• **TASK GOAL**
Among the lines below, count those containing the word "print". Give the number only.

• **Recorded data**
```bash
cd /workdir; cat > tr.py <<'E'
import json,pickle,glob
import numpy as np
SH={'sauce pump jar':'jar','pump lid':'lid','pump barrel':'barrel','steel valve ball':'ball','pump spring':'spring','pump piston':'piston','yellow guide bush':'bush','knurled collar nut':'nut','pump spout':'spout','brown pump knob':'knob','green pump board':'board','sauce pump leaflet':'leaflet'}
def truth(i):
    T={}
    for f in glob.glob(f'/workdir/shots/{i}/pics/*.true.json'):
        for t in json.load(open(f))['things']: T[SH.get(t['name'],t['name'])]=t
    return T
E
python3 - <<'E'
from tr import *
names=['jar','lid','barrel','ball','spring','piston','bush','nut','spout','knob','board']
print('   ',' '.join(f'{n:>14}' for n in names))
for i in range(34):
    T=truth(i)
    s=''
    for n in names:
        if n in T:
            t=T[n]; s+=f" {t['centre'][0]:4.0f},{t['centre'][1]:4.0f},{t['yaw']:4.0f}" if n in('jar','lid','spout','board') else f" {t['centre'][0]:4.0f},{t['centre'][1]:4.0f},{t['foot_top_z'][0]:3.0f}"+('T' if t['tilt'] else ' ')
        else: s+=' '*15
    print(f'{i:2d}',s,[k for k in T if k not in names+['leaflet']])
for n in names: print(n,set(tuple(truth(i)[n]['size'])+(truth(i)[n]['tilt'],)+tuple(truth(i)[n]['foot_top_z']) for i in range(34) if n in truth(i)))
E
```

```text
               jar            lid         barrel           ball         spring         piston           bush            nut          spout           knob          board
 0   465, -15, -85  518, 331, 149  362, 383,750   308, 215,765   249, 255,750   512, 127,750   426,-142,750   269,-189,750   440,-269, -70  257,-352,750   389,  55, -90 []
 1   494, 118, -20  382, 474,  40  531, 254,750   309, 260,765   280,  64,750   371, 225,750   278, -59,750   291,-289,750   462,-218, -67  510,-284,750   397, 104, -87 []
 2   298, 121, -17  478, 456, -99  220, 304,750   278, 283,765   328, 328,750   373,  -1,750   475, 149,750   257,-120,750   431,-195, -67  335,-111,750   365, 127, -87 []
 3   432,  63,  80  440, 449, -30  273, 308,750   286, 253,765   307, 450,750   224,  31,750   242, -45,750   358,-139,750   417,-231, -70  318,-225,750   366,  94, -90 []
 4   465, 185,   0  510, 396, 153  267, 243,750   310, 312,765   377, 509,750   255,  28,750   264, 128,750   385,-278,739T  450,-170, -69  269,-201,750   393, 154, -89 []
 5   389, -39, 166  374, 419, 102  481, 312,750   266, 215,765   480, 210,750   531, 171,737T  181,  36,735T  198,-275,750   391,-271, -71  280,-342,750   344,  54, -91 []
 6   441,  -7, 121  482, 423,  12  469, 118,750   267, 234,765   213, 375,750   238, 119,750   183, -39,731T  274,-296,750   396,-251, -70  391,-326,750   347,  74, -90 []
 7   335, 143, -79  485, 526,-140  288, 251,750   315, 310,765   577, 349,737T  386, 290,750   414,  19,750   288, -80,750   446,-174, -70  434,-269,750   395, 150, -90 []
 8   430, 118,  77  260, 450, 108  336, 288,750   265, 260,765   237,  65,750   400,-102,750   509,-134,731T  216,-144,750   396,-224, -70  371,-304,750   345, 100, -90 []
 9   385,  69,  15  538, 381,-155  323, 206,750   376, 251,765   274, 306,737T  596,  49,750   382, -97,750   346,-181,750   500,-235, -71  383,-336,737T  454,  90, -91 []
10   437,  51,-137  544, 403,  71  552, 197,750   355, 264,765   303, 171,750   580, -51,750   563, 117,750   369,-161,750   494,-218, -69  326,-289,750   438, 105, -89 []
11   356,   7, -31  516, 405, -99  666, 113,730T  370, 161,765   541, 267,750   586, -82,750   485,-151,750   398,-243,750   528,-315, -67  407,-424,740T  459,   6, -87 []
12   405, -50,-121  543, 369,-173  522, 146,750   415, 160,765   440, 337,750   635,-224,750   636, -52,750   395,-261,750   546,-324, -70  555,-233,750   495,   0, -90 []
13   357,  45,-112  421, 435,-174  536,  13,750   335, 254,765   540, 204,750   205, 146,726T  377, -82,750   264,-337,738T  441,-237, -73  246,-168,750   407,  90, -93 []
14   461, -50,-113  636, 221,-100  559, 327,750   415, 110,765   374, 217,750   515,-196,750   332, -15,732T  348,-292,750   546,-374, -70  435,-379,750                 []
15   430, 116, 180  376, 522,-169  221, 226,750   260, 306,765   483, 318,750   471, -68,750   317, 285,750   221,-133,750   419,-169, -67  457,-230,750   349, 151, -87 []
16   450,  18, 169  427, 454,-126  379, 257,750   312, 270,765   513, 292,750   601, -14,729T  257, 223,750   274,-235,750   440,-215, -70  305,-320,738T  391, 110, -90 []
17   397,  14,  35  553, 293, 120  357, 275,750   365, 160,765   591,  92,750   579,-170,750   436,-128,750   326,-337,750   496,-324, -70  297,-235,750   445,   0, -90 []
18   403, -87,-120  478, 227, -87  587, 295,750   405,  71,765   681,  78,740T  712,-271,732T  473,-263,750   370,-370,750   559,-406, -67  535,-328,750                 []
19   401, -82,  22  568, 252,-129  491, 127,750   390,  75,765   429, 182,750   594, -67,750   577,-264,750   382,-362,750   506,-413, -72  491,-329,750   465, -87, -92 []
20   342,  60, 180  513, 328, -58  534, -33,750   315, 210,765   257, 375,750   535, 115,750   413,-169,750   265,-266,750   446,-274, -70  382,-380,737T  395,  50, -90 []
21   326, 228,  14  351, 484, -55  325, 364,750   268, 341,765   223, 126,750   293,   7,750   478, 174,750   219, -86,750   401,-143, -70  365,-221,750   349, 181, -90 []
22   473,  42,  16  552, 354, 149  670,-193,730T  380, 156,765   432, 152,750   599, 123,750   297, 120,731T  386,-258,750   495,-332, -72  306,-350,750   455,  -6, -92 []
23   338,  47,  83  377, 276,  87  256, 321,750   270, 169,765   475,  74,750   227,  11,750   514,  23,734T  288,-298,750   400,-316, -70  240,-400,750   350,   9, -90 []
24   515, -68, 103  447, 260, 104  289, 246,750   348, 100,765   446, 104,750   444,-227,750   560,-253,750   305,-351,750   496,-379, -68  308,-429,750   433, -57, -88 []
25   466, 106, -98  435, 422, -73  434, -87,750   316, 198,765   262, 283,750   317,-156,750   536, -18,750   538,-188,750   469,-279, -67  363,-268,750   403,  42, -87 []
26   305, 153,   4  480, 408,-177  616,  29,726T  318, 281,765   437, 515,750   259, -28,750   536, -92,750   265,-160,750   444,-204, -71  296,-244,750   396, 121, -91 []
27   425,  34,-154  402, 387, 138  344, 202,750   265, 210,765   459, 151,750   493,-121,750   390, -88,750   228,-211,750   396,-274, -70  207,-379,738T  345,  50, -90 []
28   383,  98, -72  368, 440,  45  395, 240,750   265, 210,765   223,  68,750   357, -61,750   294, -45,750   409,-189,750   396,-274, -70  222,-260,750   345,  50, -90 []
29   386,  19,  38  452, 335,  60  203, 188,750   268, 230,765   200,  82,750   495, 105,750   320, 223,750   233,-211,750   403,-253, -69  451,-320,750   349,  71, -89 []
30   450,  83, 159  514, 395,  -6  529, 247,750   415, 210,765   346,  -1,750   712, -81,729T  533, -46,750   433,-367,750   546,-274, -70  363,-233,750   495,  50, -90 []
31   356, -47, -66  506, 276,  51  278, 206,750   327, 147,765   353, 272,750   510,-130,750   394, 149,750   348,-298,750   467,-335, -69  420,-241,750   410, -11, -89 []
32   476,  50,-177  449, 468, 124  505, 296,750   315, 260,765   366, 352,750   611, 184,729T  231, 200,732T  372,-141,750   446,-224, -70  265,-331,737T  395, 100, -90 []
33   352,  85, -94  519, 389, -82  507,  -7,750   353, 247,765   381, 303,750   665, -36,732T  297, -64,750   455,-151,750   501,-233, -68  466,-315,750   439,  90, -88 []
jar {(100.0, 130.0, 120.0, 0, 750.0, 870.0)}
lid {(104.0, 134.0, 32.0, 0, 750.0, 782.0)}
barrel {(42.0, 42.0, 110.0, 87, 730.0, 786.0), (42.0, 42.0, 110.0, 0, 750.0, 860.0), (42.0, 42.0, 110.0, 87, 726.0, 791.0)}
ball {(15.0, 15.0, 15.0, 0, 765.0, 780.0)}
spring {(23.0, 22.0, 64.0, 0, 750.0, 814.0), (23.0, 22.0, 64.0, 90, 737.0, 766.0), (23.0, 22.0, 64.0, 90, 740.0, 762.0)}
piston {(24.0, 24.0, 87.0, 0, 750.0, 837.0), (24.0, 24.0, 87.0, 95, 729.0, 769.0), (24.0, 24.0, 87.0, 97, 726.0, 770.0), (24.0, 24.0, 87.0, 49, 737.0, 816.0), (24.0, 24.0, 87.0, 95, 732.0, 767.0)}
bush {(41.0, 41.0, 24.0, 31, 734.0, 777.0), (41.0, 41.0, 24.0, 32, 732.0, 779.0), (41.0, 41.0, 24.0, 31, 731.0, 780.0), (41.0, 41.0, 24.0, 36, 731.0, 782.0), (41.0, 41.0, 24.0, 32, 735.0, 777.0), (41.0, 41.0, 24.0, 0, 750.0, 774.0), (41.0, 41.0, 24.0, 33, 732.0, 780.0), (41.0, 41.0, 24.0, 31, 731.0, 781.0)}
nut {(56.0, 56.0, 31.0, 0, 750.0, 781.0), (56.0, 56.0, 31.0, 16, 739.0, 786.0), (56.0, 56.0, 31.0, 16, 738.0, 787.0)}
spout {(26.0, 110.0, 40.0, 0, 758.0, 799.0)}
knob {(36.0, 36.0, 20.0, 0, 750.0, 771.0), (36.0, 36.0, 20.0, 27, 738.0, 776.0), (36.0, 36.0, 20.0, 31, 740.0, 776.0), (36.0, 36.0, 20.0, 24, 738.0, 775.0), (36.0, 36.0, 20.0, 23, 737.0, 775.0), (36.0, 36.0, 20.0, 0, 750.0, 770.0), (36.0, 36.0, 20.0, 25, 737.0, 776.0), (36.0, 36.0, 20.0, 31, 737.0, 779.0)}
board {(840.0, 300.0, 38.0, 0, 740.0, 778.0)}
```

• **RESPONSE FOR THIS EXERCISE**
3